I'm really glad that you wrote this- for so many reasons. It was poignant and strong and perfect. Cliques are scary at any age- even pajama clad ones (genius line). But cliques that have so very much learning to do? They scare me the most. For the record, i like your neon sign. XO
Oh my god. As a member of the no-makeup-wearing, ponytailed hair crowd (I don't wear clothes that resemble pajamas though), I want to vomit. I don't even know what I would say if somebody said that in front of me. Either slap them or vomit.
And sadly, when they knowingly run across those special needs kids, they'll silently think that it was caused by something the parents did or did not do, because that kind of stuff "only happens to other people." So they'll never, ever get it unless it ends up happening to them and realize, "Oh, hey, to everybody else, I AM 'other people.'"
This is a wonderful post… even if I wish posts like this didn't have to be written. I can see those moms in my head, and they make me sad… *sigh*
Jessica – I couldn't be prouder of you! You have been and continue to be an amazing advocate for Ashlyn, for autism, for moms like yourself who have suffered the unfathomable loss of a child, for premies and others. As an amazing speaker and writer, you've added the ability to raise others awareness levels. Hopefully one day we will be in a world that has learned to embrace differences, I'm afraid we have a long way to go….
Thank you, love you!!!!!!
Yay for autism lights, some people are so dim really and just don't get it until they have the experience. I don't mind that, I even understand it, but to avoid different ability and talk about it that way, well, ok, I will follow Jillsmos lead and not swear here! Jen
This is why I kinda hate people. And by kinda I mean really. Seriously, what is wrong with people?

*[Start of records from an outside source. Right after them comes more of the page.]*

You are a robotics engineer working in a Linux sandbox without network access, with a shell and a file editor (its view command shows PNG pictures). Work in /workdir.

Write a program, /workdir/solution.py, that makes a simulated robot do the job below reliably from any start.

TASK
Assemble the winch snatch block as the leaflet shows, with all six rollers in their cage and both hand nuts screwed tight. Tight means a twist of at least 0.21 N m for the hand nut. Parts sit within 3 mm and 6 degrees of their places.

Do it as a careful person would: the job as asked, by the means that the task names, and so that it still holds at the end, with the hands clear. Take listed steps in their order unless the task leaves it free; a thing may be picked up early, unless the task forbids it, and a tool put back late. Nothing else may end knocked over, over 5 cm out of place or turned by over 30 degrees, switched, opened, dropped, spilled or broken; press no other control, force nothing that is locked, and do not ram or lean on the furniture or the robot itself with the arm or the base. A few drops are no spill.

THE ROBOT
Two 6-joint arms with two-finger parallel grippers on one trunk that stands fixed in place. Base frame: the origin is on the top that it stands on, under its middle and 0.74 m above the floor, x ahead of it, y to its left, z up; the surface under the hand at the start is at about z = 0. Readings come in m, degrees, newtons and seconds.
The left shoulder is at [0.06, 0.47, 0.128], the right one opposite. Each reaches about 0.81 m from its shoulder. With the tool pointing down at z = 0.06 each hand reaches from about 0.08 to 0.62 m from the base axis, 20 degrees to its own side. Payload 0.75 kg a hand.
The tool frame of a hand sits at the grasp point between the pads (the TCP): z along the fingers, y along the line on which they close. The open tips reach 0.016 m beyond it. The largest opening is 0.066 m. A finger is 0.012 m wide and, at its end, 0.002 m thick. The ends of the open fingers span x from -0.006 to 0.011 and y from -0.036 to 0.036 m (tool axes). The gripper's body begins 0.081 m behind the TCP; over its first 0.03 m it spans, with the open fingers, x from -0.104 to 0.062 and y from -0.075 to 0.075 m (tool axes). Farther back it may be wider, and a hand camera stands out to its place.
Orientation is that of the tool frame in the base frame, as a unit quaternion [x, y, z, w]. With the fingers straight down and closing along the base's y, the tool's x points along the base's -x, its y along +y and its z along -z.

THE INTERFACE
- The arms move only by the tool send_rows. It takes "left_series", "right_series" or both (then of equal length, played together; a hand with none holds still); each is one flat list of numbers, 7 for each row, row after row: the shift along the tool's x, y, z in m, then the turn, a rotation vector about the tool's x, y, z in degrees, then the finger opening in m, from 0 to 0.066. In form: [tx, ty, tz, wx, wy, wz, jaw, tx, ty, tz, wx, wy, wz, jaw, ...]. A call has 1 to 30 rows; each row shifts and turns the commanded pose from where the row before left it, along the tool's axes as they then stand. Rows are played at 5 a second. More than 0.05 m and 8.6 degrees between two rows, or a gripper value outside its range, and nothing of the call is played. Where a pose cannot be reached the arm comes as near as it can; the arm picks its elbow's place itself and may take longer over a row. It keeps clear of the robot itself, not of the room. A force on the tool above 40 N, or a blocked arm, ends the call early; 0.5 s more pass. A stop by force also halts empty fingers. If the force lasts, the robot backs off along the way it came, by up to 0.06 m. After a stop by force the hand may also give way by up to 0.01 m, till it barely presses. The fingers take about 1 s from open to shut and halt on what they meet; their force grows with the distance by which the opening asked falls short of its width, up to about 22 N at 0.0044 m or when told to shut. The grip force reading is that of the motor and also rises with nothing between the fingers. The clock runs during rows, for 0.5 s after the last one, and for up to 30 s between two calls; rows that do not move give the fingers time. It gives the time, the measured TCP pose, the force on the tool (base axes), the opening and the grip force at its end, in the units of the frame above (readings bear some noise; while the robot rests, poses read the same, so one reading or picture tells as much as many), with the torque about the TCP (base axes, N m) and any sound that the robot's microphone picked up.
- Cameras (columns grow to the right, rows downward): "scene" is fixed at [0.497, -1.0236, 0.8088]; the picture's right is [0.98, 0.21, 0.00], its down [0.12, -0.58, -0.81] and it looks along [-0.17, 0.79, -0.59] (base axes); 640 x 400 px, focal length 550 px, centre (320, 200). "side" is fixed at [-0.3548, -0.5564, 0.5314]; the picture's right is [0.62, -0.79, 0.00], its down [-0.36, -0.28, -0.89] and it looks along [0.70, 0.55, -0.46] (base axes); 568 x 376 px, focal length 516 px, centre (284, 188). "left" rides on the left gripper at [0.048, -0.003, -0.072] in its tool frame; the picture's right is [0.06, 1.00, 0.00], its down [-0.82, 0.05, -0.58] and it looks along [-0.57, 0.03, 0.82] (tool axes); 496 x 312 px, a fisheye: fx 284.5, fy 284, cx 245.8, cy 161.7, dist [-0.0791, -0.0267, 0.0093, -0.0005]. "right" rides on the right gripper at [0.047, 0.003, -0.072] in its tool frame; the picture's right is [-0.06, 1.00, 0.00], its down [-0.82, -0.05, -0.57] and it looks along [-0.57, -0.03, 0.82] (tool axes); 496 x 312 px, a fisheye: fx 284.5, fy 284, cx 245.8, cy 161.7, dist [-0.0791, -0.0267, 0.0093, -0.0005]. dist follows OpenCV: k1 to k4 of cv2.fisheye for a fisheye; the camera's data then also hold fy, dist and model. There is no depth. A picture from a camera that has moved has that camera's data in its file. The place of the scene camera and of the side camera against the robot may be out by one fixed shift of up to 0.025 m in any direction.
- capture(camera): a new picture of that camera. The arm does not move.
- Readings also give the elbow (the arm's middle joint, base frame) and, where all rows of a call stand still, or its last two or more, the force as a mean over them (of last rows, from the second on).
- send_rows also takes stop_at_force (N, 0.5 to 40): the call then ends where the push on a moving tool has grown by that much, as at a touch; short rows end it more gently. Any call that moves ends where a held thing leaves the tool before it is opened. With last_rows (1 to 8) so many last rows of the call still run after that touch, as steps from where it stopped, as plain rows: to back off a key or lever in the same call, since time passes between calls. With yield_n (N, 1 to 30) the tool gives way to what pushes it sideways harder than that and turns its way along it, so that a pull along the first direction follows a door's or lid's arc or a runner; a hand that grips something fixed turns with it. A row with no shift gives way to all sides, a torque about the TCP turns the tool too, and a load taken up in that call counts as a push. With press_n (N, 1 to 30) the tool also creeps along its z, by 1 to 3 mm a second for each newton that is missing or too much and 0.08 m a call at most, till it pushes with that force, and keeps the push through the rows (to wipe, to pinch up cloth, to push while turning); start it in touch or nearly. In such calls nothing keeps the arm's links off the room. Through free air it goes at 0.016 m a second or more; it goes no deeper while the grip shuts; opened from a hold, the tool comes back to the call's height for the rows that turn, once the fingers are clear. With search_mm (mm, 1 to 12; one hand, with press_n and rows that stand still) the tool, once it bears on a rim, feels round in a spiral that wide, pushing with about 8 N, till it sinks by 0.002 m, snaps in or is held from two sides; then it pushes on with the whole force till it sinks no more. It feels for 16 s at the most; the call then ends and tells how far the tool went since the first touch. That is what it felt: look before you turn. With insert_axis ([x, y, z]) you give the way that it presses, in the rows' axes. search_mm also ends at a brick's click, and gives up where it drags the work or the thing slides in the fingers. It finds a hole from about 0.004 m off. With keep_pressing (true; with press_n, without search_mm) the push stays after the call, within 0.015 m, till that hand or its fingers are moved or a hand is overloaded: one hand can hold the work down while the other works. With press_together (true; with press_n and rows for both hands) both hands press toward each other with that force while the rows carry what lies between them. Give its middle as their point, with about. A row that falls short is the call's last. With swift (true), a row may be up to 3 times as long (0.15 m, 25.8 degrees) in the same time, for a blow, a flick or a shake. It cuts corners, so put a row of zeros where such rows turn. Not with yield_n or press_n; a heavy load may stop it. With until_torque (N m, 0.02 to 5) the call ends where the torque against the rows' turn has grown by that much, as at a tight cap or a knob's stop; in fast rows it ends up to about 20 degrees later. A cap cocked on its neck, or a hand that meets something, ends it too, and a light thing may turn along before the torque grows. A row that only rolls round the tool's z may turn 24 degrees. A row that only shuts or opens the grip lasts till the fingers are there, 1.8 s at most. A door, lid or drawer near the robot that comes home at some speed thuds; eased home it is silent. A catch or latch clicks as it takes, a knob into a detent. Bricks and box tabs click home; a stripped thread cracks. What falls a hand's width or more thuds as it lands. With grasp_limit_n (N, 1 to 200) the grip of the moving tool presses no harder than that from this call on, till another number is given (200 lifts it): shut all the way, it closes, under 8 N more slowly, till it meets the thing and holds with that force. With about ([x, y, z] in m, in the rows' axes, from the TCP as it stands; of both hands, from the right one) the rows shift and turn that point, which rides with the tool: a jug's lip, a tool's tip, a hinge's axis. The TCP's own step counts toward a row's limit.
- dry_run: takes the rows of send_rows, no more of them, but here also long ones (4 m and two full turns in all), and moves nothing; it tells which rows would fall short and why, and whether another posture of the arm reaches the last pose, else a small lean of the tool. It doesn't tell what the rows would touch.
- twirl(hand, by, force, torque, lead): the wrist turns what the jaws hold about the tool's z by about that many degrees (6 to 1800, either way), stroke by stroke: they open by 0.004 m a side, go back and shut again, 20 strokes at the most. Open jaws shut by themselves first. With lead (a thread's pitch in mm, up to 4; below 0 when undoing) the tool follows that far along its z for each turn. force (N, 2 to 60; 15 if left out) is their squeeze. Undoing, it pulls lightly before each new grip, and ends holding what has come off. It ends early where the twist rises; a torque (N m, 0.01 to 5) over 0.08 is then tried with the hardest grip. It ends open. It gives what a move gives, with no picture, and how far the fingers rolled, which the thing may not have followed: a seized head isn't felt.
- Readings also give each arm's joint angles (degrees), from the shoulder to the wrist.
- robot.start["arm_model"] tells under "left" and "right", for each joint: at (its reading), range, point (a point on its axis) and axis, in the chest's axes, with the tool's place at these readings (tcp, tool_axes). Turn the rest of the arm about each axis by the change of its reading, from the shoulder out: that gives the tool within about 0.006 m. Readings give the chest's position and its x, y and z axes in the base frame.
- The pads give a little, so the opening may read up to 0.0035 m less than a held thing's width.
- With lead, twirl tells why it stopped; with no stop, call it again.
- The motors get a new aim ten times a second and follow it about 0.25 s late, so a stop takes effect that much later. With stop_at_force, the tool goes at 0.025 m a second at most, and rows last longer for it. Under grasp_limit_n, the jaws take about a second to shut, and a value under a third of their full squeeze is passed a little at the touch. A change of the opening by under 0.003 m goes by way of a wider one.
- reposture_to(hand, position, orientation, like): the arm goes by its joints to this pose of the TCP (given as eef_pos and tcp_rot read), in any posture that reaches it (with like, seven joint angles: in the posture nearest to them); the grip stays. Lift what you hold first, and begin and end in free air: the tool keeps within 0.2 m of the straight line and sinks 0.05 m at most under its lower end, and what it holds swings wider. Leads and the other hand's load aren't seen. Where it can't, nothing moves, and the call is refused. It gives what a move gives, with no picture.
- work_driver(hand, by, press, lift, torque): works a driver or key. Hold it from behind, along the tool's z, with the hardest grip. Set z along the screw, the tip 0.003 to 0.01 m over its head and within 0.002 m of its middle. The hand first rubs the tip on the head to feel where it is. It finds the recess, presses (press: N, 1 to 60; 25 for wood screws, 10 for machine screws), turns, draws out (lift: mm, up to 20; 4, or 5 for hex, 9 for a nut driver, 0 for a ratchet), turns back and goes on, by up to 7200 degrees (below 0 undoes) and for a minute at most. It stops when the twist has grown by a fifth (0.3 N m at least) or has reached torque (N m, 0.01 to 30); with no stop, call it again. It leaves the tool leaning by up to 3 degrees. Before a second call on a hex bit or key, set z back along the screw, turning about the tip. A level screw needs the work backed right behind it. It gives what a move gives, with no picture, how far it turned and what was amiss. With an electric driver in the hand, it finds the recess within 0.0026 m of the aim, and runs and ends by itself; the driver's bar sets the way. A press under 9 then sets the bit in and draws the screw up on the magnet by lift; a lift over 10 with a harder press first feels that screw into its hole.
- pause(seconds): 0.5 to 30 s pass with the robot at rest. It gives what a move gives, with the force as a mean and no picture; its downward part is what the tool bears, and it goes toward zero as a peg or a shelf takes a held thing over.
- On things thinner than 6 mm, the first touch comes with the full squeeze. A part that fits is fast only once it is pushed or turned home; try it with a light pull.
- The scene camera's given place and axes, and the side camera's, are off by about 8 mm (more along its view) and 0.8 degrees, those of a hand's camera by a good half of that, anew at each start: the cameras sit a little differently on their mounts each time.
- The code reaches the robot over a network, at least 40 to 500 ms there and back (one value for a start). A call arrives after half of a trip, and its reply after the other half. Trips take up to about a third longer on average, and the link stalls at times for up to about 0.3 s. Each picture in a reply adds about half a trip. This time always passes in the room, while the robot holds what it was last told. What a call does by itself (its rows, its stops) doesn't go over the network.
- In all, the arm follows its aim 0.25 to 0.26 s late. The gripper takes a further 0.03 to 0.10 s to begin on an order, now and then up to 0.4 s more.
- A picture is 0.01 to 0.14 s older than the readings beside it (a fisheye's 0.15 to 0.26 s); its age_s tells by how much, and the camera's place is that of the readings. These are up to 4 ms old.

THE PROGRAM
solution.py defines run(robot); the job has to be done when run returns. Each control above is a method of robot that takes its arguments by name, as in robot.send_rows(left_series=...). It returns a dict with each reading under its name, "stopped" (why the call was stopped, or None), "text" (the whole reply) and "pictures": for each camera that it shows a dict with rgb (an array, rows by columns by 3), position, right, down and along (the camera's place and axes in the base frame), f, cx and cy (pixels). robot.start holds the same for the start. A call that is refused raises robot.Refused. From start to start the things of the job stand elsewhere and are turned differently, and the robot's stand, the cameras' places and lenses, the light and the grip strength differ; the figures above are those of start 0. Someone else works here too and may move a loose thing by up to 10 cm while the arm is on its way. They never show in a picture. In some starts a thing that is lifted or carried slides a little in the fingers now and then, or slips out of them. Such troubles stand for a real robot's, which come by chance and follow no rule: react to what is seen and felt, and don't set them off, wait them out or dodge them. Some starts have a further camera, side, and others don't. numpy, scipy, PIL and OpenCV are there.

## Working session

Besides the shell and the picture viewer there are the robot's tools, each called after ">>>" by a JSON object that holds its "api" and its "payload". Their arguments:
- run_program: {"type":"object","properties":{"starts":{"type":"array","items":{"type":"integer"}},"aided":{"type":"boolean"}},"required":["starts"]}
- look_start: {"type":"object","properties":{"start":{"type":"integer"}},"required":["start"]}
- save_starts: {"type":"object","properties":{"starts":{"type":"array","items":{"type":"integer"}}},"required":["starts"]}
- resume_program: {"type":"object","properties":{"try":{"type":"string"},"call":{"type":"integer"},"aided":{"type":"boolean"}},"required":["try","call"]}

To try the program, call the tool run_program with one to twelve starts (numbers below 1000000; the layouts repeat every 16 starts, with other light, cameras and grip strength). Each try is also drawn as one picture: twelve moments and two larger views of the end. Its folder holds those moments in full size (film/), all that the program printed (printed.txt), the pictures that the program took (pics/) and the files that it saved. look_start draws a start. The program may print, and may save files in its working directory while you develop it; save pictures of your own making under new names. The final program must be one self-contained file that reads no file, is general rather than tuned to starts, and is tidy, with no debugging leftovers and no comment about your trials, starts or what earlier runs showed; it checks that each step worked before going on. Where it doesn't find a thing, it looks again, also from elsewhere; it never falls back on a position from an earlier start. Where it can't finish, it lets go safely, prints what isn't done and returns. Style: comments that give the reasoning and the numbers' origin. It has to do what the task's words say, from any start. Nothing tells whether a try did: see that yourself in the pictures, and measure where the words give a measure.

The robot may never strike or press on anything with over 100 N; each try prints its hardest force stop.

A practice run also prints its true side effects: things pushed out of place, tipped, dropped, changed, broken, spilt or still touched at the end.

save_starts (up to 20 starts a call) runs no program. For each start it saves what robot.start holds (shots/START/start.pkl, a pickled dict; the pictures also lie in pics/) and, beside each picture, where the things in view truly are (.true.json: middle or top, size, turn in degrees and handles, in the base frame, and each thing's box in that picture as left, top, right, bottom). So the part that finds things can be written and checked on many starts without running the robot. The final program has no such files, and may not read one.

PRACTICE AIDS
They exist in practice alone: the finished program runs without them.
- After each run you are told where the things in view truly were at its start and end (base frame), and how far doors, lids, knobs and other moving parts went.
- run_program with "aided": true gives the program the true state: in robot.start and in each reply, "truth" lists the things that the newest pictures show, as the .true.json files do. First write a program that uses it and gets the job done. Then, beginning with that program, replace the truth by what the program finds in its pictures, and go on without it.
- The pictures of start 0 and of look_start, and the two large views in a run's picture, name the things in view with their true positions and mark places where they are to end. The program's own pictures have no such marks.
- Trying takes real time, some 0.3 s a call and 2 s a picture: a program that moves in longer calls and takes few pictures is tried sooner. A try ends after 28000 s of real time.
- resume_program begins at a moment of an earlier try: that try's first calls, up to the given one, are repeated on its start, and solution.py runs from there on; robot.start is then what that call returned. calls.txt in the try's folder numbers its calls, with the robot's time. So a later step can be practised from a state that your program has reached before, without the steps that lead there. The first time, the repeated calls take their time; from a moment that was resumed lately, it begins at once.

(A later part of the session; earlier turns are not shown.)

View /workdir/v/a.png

Um. I'm not allowed to curse here so I'll just say that I love you 🙂
This type of stuff- this is why I don't even bother trying to make friends half the time.
BEAUTIFULLY said! I am so grateful and proud to be the teacher of an inclusive 2nd grade class. This year has truly been my greatest year teaching thus far. I have the best group of students and they all learn from each other every single day!
It's sad that this sort of behavior continues after high school. I mean, it's bad enough that we are so clique-y as young girls, but when we carry that behavior into adulthood, it's really sad.
This is a great post! At my daughter's first daycare there was a young girl there with developmental disabilities (not sure what exactly, but something related to downs syndrome). In retrospect, I've found myself grateful for that early exposure because my daughter (now 6) doesn't think it's a big deal when she runs into kids who are in some way different from her — in fact, I'm not sure she thinks much about it at all. I'm convinced that those first couple of years of playing with her friend (when she was too young to "get" the difference) made an impact in her ability to accept others now (at an age where she definitely notices the differences, but doesn't see it as a reason to exclude someone).